Well, in this psalm it uses a figure of speech that you may have come across but maybe not known what it's called – called a merism. And a merism is a figure of speech where you take two extremes and you use that to indicate totality – everything in between as well. Things in the psalms like "As far as the east is from the west." OK, you meet this too.

So here we go – take the vertical dimension first: from the furthest reaches of the Earth's depths to the mountain peaks. Then take the horizontal dimension: God made the sea; God made the land. And the idea is quite clear – it's saying absolutely everything that there is in three-dimensional space is his. The world is not divided between different deities. There's not some competition for control. It is all his.

And the New Testament would add to that – it all belongs to Jesus, because he made it. So here is Colossians chapter 1:15–17:

"The Son is the image of the invisible God, the firstborn over all creation.
For in him all things were created: things in heaven and on Earth, visible and invisible, whether thrones or powers or rulers or authorities; all things have been created through him and for him.
He is before all things, and in him all things hold together."

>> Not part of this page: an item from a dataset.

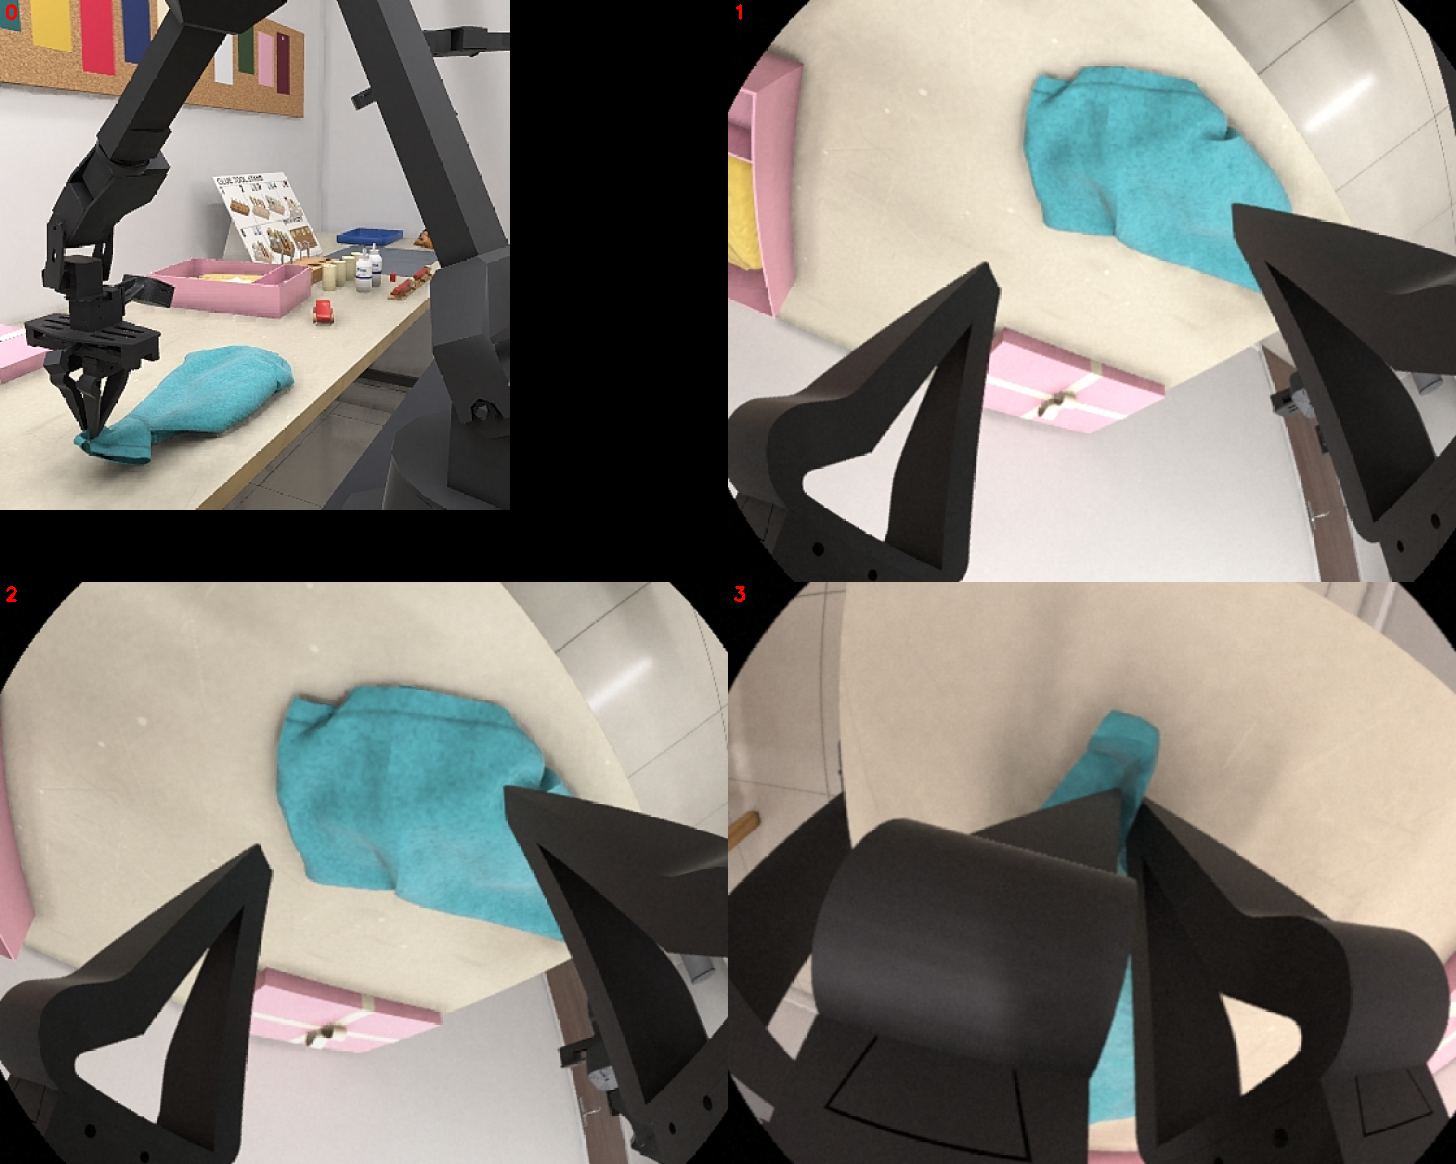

If the world was a place where different gods battled it out for control, it would be a really frightening world to live in. Instead, we have a world where our God is the great God – the great King. It is all his.

Which is why we must come along. We must sing. We must shout. As God's people, we know that we are secure. But it's not just what God's people need to do. We're not called to praise because he's redeemed us here – we're called to praise him because he's the one true God. Which means all people must worship him.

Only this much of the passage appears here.